En temps normal, c’est l’une des maladies qui nous occupe tout l’hiver, mais la Covid-19 en a décidé autrement. Mais il ne faudrait pas l'oublier trop vite. La grippe saisonnière qui frappe habituellement en hiver, est également responsable d’autres infections, car elle entraîne, sans que l’on ne sache pourquoi, un risque de pneumonie bactérienne. Des chercheurs de l'Institut Karolinska (Suède) ont découvert pourquoi les surinfections, en particulier celles liées à la grippe, font de nombreuses victimes dans le monde entier chaque année. L'étude publiée dans la revue PNAS le 28 octobre 2020, pourrait également contribuer à la recherche sur Covid-19.
Pour comprendre le potentiel mortel de la grippe, remontons dans le temps. La grippe espagnole est une pandémie de grippe qui a balayé le monde entre 1918 et 1919 et qui, contrairement à de nombreuses autres pandémies, a frappé de manière disproportionnée des jeunes adultes en bonne santé. Parmi les nombreuses raisons derrière cette hécatombe (entre 20 et 50 millions de morts), l’une d’entre elles concerne les surinfections causées par des bactéries, en particulier les pneumocoques.
Des nutriments en moins, des infections en plus
La grippe est causée par un virus, mais ce dernier n’est pas directement responsable de la mort. La cause la plus fréquente de décès provient une pneumonie bactérienne plutôt que du virus de la grippe en lui-même. Les infections à pneumocoques sont la cause la plus fréquente de pneumonie et l'une des principales causes de décès dans le monde.
Une infection antérieure par le virus de la grippe sensibilise aux infections à pneumocoques, mais les mécanismes qui le sous-tendent n'étaient pas entièrement compris. C’est cette mécanique que les chercheurs ont identifié, notamment les changements induits par la grippe dans les voies respiratoires inférieures qui affectent la croissance des pneumocoques dans les poumons.
En réalisant des tests sur des animaux, les chercheurs ont découvert que différents nutriments et antioxydants, tels que la vitamine C et d'autres substances normalement protectrices des cellules, s'échappent du sang, créant ainsi un environnement dans les poumons qui favorise la croissance de la bactérie. Les bactéries s'adaptent à l'environnement inflammatoire en augmentant la production de l'enzyme bactérienne HtrA.
Lorsqu’elle est présente, cette enzyme affaiblit le système immunitaire et favorise la croissance bactérienne dans les voies respiratoires infectées par la grippe. L'absence d'HtrA stoppe la croissance bactérienne.
“La capacité du pneumocoque à se développer dans les voies respiratoires inférieures lors d'une infection grippale semble dépendre de l'environnement riche en nutriments avec ses niveaux plus élevés d'antioxydants qui se produit lors d'une infection virale, ainsi que de la capacité de la bactérie à s'adapter à l'environnement et à se protéger contre l'éradication par le système immunitaire”, précise Birgitta Henriques Normark, professeure au département de microbiologie, de biologie tumorale et cellulaire de l’Institut Karolinska.
Un mécanisme de surinfection sûrement semblable pour la Covid-19
Ces résultats fournissent des informations précieuses sur la manière dont les bactéries s'intègrent à leur environnement dans les poumons. Elles pourraient être utilisés pour trouver de nouvelles thérapies pour les doubles infections entre le virus de la grippe et les bactéries pneumococciques.

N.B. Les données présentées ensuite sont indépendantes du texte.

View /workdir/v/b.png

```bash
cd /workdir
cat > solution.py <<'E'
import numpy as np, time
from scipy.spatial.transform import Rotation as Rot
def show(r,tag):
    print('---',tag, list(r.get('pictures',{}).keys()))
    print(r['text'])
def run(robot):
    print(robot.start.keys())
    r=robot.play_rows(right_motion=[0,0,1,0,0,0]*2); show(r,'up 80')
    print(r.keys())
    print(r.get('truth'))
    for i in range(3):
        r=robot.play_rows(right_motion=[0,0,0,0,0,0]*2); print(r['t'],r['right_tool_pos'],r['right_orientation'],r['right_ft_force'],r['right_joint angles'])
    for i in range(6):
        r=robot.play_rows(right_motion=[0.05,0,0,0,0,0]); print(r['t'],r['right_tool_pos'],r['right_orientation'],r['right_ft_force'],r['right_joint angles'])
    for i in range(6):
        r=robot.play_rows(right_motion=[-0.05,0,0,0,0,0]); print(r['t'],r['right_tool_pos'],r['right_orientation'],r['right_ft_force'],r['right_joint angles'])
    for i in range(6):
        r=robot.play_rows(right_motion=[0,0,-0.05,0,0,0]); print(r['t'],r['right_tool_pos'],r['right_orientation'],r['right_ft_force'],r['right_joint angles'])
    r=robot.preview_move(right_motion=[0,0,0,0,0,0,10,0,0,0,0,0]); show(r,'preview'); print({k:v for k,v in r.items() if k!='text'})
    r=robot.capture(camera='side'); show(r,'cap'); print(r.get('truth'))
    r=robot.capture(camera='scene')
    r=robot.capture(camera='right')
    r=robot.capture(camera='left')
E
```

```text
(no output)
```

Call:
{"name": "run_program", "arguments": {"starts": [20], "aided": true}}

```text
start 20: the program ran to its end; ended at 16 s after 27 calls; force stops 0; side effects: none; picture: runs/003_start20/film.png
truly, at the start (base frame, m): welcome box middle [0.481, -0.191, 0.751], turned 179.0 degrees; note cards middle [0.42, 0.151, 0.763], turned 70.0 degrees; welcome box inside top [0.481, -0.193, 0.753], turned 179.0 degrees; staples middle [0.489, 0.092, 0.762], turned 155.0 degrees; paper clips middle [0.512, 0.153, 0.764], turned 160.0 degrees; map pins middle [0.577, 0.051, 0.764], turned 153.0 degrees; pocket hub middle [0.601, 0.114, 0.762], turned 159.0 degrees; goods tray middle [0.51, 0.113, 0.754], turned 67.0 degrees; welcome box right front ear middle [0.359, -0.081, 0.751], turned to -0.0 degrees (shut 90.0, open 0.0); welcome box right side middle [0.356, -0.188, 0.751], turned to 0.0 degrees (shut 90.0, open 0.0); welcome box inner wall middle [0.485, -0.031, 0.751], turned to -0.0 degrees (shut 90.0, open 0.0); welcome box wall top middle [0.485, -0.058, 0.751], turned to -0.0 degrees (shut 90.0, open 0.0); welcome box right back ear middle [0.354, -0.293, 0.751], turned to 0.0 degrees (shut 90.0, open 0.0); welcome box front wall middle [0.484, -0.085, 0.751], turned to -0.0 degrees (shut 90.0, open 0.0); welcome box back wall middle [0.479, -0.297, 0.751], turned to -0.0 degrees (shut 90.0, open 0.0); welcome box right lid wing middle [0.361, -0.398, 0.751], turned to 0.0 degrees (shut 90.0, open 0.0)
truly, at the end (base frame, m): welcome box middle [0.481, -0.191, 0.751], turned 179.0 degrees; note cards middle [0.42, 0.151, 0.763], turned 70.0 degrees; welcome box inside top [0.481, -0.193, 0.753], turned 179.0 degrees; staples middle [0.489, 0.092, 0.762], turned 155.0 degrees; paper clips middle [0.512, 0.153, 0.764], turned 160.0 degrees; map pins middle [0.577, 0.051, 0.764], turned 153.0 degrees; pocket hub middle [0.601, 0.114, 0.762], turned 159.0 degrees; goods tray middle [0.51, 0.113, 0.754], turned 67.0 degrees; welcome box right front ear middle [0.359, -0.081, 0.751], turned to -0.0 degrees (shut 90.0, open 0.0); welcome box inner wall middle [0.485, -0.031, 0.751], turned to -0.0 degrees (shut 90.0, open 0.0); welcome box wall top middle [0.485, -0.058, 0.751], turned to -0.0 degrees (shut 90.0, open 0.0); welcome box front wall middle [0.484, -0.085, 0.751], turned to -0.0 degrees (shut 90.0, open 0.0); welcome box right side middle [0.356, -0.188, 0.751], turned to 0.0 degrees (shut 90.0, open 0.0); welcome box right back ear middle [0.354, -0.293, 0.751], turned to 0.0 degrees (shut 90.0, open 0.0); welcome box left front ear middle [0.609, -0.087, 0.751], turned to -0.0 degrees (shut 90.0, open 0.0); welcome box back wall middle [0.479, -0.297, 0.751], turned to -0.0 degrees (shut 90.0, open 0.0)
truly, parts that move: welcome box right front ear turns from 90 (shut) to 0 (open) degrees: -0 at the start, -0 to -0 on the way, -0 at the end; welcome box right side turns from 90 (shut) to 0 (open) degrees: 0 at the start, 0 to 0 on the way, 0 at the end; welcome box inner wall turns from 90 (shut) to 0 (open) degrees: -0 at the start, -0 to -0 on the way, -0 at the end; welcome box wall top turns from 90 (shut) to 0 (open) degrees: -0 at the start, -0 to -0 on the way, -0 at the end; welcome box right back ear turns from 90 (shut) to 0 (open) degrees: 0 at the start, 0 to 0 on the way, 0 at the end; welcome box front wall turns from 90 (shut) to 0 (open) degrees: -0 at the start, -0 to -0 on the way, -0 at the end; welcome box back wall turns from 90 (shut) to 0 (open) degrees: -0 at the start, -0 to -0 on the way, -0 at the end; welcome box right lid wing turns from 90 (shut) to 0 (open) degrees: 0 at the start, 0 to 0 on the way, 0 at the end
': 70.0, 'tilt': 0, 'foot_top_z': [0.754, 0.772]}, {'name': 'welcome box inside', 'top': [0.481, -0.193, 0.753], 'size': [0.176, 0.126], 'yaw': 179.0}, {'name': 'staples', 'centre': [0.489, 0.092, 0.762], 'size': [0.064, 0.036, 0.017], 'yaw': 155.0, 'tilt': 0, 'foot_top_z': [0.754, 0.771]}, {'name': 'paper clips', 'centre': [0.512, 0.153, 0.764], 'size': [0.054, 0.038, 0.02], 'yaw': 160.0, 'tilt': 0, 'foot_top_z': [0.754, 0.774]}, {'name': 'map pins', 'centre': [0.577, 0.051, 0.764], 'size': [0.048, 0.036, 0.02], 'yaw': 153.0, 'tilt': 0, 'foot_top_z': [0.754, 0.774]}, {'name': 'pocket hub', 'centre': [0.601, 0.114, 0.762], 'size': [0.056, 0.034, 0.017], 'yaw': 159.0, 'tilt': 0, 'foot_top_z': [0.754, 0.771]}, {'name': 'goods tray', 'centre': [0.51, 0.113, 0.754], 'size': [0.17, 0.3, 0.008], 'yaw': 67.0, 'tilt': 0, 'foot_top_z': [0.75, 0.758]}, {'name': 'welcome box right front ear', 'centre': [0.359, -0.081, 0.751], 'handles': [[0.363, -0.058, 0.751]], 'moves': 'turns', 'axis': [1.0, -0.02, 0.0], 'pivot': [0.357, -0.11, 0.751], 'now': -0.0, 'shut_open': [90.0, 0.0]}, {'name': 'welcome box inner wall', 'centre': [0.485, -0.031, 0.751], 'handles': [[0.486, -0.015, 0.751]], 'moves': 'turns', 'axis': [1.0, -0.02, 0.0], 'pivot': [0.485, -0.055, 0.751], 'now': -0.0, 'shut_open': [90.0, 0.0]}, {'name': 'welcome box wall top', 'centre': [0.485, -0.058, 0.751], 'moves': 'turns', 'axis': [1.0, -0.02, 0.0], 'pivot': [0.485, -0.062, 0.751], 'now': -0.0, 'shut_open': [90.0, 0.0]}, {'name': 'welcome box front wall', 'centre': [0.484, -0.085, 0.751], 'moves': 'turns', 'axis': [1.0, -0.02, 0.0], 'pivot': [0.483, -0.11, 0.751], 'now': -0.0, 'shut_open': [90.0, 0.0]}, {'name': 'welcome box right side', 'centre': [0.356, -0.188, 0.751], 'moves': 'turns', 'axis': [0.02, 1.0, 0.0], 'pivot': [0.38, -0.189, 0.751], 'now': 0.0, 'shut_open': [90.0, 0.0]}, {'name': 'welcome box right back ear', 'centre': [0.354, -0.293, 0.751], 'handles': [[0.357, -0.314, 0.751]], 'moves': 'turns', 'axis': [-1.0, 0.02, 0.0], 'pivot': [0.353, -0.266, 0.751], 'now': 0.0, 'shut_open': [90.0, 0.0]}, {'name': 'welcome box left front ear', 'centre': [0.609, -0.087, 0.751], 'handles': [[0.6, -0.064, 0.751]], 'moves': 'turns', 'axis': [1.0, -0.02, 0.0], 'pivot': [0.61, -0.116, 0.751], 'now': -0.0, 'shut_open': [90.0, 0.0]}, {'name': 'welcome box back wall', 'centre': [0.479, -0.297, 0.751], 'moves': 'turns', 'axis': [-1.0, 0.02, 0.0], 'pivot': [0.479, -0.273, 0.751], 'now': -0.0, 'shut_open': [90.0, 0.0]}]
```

"L'HtrA est une enzyme qui contribue à affaiblir le système immunitaire et permet aux bactéries pneumococciques de pénétrer la couche cellulaire protectrice à l'intérieur des voies respiratoires, explique la première autrice de l'article, Vicky Sender, chercheuse dans le même département que sa collègue. Une stratégie possible peut donc être l'utilisation d'inhibiteurs de protéase pour empêcher la croissance des pneumocoques dans les poumons.”
Si ce mécanisme fonctionne pour la grippe, il est pour l’instant impossible de savoir si les personnes atteintes par la Covid-19 sont également sensibles au mécanisme de la surinfection bactérienne. Toutefois, les chercheurs pensent que des mécanismes similaires pourraient potentiellement être trouvés chez les patients graves de la Covid-19.
“Il est probable qu'une inflammation pulmonaire aiguë, quelle qu'en soit la cause, entraîne une fuite de nutriments et d'antioxydants, et un environnement qui favorise la croissance bactérienne”, souligne Birgitta Henriques Normark.